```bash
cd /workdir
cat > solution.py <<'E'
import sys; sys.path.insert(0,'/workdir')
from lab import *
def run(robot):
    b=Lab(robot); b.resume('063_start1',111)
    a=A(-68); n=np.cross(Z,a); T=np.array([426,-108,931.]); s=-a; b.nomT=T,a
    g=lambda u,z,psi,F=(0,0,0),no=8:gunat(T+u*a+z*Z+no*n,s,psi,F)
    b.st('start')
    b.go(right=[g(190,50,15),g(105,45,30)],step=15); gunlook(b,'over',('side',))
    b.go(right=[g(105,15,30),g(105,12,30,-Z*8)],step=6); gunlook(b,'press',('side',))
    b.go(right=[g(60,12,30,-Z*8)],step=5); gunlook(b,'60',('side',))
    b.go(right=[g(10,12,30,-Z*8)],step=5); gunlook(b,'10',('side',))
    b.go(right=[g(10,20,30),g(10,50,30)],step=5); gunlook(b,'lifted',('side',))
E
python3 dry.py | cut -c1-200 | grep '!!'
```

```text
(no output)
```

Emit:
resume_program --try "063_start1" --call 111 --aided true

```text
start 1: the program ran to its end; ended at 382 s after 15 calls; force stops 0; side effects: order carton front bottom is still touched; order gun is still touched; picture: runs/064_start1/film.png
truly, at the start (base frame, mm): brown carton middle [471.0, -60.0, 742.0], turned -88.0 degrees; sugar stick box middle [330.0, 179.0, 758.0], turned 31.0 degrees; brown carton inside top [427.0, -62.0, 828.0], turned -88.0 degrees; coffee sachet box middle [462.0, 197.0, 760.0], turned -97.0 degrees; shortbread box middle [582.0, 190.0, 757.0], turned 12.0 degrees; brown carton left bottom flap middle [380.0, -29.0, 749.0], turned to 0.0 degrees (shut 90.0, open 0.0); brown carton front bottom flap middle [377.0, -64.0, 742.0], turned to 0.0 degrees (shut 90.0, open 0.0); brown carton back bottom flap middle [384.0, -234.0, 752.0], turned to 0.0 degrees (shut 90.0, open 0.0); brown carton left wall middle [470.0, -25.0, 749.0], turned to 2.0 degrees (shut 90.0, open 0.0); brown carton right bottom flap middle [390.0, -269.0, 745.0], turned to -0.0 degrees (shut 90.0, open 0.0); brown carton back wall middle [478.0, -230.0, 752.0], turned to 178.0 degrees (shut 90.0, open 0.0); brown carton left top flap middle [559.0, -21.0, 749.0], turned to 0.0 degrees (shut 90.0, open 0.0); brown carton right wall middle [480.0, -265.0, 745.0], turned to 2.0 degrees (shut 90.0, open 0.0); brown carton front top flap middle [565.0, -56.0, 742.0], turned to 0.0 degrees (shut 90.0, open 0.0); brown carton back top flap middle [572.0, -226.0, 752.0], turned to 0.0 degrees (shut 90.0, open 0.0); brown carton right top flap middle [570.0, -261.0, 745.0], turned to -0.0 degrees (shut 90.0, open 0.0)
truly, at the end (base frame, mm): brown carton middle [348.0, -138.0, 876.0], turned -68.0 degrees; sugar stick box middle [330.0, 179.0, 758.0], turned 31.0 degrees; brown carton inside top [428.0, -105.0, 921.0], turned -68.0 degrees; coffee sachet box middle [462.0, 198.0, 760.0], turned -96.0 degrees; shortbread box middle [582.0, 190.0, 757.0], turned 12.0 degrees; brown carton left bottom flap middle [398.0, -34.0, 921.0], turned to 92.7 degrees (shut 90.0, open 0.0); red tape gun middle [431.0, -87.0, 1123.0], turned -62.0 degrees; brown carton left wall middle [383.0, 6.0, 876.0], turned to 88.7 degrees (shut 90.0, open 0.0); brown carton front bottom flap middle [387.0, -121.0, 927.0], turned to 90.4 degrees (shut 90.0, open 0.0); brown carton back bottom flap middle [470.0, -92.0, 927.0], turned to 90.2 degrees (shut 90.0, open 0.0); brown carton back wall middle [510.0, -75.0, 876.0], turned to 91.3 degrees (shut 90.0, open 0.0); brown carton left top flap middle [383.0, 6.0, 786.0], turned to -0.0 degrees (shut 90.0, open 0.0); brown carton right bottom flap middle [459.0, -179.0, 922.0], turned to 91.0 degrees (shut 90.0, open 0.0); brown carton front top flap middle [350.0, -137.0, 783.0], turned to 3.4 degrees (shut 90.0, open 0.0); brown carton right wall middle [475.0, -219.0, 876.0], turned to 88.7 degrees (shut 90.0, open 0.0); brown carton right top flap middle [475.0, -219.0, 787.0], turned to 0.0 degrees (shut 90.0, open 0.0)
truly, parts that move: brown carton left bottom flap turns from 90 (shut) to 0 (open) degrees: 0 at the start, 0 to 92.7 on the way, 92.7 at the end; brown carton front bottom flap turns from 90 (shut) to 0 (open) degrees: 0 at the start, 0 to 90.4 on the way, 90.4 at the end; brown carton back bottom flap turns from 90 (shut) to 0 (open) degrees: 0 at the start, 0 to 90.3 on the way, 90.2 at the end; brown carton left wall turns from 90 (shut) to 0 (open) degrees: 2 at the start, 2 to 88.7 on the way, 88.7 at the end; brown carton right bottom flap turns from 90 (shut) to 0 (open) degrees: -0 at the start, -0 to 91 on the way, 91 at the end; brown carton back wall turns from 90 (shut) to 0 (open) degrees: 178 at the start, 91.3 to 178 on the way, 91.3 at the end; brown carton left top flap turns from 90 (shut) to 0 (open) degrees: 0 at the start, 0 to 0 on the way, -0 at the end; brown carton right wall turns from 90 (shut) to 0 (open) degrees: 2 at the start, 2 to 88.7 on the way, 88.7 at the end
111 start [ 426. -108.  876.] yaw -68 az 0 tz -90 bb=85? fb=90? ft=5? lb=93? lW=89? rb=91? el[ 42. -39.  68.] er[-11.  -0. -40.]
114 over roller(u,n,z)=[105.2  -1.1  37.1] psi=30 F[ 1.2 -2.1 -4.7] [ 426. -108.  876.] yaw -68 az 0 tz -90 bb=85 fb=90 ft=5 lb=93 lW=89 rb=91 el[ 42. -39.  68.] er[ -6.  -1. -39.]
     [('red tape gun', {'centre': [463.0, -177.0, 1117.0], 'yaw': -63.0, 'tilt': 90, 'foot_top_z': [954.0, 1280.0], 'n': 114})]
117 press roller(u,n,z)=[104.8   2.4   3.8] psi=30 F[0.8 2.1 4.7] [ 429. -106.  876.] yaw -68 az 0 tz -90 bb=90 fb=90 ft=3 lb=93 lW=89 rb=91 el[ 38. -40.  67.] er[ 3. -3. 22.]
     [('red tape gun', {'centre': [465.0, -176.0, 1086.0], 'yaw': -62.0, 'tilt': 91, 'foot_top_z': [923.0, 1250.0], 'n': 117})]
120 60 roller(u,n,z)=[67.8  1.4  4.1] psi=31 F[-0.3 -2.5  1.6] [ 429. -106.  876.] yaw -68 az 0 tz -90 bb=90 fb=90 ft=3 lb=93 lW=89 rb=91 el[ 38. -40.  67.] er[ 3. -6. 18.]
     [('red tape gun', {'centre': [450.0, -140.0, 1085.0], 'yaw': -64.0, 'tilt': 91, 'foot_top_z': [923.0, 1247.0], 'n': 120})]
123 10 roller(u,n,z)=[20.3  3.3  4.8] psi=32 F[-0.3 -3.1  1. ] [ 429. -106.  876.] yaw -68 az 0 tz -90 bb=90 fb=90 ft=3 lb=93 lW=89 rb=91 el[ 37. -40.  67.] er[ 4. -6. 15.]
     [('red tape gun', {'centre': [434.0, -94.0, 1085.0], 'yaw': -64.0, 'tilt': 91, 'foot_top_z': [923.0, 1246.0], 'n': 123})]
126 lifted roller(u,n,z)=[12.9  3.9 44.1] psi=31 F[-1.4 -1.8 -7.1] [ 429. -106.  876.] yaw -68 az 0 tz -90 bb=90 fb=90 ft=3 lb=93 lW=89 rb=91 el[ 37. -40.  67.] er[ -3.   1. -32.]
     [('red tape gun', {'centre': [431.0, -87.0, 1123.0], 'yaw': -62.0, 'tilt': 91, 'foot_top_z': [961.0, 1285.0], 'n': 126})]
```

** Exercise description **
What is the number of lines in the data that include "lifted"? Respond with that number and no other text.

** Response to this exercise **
2